This news is frustrating, but it is not surprising to officials who have been watching waves of patients entering hospitals-in 2020, because there is no vaccine, there is almost no effective treatment; in 2021, because of vaccines be rejected. “In terms of healthcare-related infections and Covid, we really have a perfect storm,” said Arjun Srinivasan, physician and deputy director of the CDC’s infection prevention program.
He pointed out that in the first wave of infections, patients who are most likely to enter the hospital due to severe Covid are older, suffer from chronic diseases, and may have weakened immune functions-therefore, they are more likely to eventually be admitted to the ICU and require a ventilator to take over breathing. And enter their blood to deliver drugs. Faced with so many patients, medical staff are at a loss and are more likely to skip preventive tasks-and with such a shortage of PPE, they are more likely to unknowingly carry pathogens between patients. “So, at the same time, you have more patients than ever before, but you need fewer staff than usual to take care of them,” Srinivasan said. “The normal care delivery system has collapsed because your need for care is too great and there are not enough healthcare providers to provide it.”
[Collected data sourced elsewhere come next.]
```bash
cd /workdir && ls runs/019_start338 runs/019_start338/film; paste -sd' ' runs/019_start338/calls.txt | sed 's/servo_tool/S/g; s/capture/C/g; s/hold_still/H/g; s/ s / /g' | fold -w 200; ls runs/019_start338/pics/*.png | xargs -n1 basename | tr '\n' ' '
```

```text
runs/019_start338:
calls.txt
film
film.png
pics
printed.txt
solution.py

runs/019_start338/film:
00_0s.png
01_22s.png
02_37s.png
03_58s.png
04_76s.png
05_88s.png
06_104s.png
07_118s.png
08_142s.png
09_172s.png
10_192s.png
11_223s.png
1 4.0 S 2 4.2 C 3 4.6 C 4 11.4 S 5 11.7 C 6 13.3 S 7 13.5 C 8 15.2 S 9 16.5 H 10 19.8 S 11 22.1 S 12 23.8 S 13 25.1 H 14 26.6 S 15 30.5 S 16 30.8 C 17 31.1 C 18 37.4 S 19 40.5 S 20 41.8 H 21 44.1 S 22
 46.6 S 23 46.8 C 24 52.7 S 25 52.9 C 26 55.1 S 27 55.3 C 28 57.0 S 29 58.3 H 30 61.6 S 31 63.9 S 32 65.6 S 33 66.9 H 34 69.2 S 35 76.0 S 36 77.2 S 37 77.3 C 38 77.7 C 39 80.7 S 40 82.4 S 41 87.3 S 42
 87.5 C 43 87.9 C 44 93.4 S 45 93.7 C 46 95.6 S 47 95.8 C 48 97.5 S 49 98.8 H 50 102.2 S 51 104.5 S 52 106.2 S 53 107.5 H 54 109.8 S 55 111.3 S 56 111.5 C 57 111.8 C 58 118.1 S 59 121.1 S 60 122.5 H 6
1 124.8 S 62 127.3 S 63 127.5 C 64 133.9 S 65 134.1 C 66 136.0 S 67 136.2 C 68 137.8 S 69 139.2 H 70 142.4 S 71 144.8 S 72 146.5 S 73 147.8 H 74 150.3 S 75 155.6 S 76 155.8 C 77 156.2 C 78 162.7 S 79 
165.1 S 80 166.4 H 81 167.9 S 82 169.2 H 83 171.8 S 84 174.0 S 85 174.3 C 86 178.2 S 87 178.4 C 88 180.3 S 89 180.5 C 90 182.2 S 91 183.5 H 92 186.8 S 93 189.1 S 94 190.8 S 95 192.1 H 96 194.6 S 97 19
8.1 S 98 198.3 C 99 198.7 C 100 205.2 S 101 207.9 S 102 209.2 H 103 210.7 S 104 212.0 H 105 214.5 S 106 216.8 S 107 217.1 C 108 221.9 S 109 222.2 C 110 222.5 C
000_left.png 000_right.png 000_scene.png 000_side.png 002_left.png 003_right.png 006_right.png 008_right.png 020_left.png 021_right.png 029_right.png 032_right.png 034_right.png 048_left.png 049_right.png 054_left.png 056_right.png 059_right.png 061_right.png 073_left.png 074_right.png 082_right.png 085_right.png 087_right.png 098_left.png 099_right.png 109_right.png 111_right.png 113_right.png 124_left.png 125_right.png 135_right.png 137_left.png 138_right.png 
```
There was an uneasy expectation last year that this might happen. In November, a team of researchers from New York and St. Louis Expected inside American Journal of Infection Control With the development of Covid, people who are mildly ill or who need to postpone surgery are less likely to go to the hospital for examination. They predict that this will lead to an increase in critically ill patients, who need interventions that lead to hospital infections. They made this prediction based on early signals from their own institution: In the first three months of the pandemic in the United States, compared with the previous 15 months, the central line-related bloodstream infections in one hospital increased by 420%, and the other increased by 420%. 327%.
“In my institution, Covid came to us in mid-March 2020, and April was the month with the worst nosocomial infection in our hospital history,” said Kathleen M. McMullen, senior manager of infection prevention and occupational health at Christian Hospital. Northwest Healthcare in St. Louis and the first author of the study. “When talking to colleagues across the country, we heard that they are also dealing with this problem and thought,’We need to solve this problem.'”
The team also foresees that with the delay of elective surgery, certain types of infections (such as infections in surgical incisions) will decrease. Their instincts are firm. CDC’s new data shows that the only type of nosocomial infection that declined last year was infection at the surgical site after colon surgery or hysterectomy (which requires an open incision instead of laparoscopic surgery), and This is difficult (hardWhen broad-spectrum antibiotics disrupt the balance of intestinal bacteria, malignant intestinal infections will surge.
Considering the conditions that hospitals endured in the first wave of the epidemic, all of this makes sense, McMullen said: “There are too many patients, no more medical staff, and too much fear – uncomfortable. I want to enter and leave the ward soon.”
The data discovered by CDC matches the data McMullen and her colleagues observed and then predicted.But she said it might actually be Underrepresented For hospital infections across the country, the work of caring for patients in the first wave was so intense that the Centers for Medicare and Medicaid Services allowed hospitals to suspend mandatory reporting from April to June.
There is a particularly ominous signal in the CDC data. One of the infections that surged between the end of 2019 and the end of last year was bacteremia-infectious bacteria that spread throughout the blood and can cause sepsis and septic shock-caused by MRSA. This is the only drug-resistant infection that appears in their data because it is one of the infections that CMS needs to report. (MRSA and all staphylococci live on the skin, so piercing the skin with a catheter or incision can introduce the bacteria into the body.)